ここでLukeのMCが入り「25年!信じられないよ!」といった感じのしゃべりの後に、あの特徴的な音色のギターが入って3枚目『Turn Back』の出だしの曲である「Gift With a Golden Gun」はとにかくロック色が強力。25歳若かったらサビのコーラスは拳を振り上げて歌うところなのですが……。「JeffとGeorge (Harrison) のために」と一転してしんみり歌われた「While My Guitar Gently Weeps」はSteve Lukatherがリードボーカル。ブルーとグリーンの照明をバックに6本の白色ライトが客席の上をなめるように移動していってLukeの頭上に集まります。と、静かになった会場を盛り立てるようにカバー曲「Bodhisattva」(Steely Dan)は真っ赤な照明で、ギターとピアノの掛合い、さらにギター2本の競演となります。そしてDavid Paichの名前が呼ばれて「Africa」。この曲も歌いたいところですが、私にはBobby Kimballのボーカルラインではキーが高過ぎるので姑息にDavid Paichのパートでハモりました。この曲からMike Porcaroのゴリッとした音色のベースソロ(?)を交えながら、そのままDavid Paichのピアノソロへ移りますが、「99」のフレーズもかいま見せながらのソロはどうもタッチの感じが悪く、後で演奏された「Rosanna」のシンセソロでもリズム面でもたつくなど今日のDavid Paichは不調だったようです。
続いてサポート・ギターのTonny Spinnerがリードボーカルをとった「Stop Loving You」は、しかし彼の甘い高音ときれいなコーラスがなかなか良くてGood。相変わらずサービス精神旺盛なLukeのアコースティックギターソロでは、最後にYesの「Roundabout」が出てきて大笑い。そのまま名盤『IV』の「Waiting for Your Love」。ラテンっぽいアレンジでBobby Kimballの声もよく出ていましたが、いつの間にか曲調がジャジーになって「Georgy Porgy」へ、さらにドラミングが次第にパワフルになっていってロックらしいギターソロへと自然に移り変わっていくあたりのアレンジと演奏能力がさすがTotoで、そのまま「Hydra」の一部をはさんでこれも大好きな「English Eyes」で会場炸裂。そろそろこちらの喉がきつくなってきました。

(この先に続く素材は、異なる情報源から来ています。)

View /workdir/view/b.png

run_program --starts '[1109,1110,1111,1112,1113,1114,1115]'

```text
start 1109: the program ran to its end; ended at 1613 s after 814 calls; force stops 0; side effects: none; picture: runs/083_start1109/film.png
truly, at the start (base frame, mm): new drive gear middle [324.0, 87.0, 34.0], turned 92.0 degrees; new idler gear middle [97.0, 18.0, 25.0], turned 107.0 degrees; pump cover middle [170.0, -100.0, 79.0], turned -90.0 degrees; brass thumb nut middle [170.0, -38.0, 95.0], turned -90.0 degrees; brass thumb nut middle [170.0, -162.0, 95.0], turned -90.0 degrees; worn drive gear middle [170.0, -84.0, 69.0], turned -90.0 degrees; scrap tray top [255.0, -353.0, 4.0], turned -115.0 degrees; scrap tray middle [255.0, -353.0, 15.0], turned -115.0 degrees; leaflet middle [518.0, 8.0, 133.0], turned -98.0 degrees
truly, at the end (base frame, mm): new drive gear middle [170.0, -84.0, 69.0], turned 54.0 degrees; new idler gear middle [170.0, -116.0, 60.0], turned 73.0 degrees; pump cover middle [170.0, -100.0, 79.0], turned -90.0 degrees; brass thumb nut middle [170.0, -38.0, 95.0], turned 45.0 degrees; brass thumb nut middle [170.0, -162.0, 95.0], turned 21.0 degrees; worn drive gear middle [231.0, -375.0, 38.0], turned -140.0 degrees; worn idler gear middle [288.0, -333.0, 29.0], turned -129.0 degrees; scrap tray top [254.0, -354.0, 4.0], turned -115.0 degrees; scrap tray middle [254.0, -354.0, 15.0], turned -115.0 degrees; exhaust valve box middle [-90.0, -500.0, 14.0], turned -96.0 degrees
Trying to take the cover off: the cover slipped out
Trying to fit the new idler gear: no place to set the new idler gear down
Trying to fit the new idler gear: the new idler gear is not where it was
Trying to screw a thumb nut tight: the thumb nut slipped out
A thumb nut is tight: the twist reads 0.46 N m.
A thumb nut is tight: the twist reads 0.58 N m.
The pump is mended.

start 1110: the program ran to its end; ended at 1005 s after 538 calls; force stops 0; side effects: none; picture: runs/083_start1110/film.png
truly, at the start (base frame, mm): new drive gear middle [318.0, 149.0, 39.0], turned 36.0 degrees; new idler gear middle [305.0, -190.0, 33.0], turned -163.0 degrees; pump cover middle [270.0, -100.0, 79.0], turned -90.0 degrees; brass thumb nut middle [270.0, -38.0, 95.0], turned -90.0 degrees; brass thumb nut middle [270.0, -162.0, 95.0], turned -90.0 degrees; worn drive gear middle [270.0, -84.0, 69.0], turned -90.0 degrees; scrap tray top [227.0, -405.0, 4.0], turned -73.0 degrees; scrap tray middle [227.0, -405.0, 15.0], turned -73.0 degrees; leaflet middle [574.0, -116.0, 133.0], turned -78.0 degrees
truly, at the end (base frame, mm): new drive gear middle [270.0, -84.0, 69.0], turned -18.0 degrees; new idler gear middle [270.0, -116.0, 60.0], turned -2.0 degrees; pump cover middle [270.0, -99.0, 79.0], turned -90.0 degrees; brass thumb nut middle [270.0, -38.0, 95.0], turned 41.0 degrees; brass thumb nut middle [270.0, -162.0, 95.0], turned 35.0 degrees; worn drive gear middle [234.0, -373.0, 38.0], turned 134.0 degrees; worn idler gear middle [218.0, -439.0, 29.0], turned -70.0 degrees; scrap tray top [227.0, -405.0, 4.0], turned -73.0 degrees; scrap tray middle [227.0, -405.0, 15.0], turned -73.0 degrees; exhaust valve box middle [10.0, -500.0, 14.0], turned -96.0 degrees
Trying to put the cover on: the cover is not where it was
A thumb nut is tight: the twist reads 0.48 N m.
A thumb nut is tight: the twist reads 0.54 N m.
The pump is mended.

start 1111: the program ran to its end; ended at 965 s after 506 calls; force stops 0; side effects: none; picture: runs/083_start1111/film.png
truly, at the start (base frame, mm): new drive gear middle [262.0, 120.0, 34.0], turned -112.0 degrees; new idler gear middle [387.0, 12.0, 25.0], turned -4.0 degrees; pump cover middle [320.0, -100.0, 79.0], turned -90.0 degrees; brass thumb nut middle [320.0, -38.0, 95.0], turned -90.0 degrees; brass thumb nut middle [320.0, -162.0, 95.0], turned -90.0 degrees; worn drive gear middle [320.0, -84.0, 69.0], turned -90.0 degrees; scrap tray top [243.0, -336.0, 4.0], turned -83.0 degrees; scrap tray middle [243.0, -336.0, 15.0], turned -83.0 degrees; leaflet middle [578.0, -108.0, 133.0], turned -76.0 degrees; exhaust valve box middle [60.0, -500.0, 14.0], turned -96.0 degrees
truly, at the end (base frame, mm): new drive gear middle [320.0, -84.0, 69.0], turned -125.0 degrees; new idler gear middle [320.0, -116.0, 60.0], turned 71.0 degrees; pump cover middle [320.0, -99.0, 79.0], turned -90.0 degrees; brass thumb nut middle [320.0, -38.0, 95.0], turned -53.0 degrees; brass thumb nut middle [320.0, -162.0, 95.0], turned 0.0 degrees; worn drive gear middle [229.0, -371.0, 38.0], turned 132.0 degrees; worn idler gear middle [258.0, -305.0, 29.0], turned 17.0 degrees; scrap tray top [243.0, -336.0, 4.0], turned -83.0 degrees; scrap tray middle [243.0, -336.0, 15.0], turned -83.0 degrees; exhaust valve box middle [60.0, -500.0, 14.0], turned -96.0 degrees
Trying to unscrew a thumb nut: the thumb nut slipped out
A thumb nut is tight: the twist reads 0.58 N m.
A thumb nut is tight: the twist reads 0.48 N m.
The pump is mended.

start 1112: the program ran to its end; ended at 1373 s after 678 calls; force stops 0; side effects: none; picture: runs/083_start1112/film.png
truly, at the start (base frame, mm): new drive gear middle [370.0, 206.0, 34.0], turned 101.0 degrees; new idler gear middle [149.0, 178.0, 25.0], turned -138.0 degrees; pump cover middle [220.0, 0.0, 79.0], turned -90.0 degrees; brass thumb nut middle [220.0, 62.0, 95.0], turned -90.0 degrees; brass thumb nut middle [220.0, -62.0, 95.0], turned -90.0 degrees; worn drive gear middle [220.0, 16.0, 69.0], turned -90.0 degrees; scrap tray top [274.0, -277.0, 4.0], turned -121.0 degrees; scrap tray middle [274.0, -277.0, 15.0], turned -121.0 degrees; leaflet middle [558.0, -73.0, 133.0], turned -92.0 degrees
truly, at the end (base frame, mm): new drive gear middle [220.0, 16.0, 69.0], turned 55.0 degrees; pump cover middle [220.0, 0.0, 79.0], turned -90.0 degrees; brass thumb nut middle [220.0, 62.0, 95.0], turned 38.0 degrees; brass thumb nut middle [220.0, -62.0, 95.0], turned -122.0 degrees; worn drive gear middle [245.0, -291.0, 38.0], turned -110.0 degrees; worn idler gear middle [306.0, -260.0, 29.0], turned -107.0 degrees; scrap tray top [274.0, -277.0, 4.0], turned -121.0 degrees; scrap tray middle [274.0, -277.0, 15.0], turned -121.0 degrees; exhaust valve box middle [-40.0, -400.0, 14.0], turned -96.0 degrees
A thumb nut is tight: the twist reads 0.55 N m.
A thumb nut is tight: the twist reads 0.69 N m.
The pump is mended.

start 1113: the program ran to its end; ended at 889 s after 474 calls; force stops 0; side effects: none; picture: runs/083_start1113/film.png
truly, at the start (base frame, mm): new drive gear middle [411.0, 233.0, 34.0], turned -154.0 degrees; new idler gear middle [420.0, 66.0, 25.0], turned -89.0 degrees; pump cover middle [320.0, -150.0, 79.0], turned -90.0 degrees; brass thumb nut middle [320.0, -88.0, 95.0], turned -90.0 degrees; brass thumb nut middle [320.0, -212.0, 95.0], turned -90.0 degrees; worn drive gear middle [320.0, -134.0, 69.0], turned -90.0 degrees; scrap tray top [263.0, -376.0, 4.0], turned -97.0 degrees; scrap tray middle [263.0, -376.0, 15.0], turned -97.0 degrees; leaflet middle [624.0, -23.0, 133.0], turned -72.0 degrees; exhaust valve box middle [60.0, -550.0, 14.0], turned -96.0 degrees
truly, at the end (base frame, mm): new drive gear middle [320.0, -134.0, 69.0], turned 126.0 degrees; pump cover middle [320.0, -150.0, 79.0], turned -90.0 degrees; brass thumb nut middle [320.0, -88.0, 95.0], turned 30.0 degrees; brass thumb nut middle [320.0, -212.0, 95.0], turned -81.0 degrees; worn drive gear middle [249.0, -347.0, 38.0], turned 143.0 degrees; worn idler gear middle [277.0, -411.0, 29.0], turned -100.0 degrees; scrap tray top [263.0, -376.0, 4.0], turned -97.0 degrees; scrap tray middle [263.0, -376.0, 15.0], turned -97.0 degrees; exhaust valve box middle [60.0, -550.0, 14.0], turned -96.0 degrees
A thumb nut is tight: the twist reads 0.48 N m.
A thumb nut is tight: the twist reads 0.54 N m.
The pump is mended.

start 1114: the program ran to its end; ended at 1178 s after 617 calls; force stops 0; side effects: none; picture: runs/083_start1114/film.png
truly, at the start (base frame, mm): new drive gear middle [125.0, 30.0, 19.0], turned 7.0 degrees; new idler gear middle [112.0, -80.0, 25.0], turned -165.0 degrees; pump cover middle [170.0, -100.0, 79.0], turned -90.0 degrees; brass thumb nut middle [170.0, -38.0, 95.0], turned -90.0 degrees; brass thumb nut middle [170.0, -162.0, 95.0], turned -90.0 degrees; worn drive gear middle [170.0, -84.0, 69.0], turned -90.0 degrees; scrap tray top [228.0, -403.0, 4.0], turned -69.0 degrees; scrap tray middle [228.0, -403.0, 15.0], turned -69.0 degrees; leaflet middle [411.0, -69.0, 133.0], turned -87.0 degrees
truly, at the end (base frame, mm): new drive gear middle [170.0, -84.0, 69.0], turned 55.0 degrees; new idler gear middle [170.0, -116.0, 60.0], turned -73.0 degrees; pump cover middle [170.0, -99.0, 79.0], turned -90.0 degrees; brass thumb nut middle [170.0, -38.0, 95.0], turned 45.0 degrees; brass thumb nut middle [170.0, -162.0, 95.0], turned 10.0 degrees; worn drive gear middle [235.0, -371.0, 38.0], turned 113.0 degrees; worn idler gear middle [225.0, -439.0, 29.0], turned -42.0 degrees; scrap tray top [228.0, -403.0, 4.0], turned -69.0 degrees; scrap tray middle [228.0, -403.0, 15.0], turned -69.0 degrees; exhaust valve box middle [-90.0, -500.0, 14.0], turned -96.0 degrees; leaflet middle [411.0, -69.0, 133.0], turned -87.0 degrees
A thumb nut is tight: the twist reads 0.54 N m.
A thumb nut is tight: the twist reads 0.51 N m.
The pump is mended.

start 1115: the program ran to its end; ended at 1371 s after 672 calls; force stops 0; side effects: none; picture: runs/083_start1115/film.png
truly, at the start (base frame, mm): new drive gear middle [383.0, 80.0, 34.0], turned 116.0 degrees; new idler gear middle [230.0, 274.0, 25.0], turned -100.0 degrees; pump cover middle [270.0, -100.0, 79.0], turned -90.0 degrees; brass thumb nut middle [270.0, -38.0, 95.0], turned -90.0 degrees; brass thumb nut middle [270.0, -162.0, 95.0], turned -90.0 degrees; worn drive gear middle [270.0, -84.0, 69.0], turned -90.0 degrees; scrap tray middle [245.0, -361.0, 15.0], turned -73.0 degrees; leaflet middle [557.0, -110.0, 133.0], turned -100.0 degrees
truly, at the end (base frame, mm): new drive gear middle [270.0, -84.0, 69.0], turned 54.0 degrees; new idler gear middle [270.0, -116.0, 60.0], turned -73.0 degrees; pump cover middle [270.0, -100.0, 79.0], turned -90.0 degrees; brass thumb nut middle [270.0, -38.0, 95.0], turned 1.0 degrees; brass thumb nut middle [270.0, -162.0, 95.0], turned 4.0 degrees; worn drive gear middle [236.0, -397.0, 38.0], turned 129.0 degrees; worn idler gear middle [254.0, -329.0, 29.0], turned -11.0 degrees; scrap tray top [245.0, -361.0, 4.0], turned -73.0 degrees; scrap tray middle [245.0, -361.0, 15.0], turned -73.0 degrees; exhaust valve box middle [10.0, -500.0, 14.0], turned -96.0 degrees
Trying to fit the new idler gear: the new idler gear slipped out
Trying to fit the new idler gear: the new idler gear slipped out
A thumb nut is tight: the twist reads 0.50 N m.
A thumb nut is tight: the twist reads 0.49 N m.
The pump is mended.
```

Simon Phillipsの手数の多いドラムソロに続いて、「一緒に歌う?」とあらかじめMCが入ったバラード「I Won't Hold You Back」は打ち込み系のアレンジが施してありましたが、中間の必殺泣きのギターはやはりLukeならではのもの。そして大ヒット曲「Rosanna」は後半に珍しくLukeのピアノソロがフィーチュアされていて、その後ろでDavid Paichが腕時計を見ながら「早くピアノを返せ」といった仕種を見せたのがウケていました。しかし、そろそろ本編は終わりじゃないのか?と思っていましたがまだ続きます。『IV』の(LPではB面1曲目に入っていた)「Afraid of Love」はストレートなロックで、Simon Phillipsの真っ向唐竹割りのような2拍4拍のスネア打ちに合わせてDavid Paichもハンマーを振りおろすようなマネをします。そしていきなりの「Hold the Line」。ここでこれを出したらアンコールで演奏する曲がなくなるんじゃないかと心配になりましたが、こちらの心配をよそに曲中でメンバー紹介が始まります。特にDavid Paichが呼ばれたときにはシンセでのディストーションギターのような短いソロが飛び出し、Lukeが「He plays guitar, too.」と紹介。再びハードなアレンジの「Hold the Line」に戻ってようやく本編を終了。アンコールの1曲目は最初にDavid Paichが歌い、途中からBobby Kimballへバトンタッチ、サビのコーラスも美しい「Home of the Brave」。そして2度目のアンコールは、ピアノのイントロですぐにそれとわかる「White Sister」でした。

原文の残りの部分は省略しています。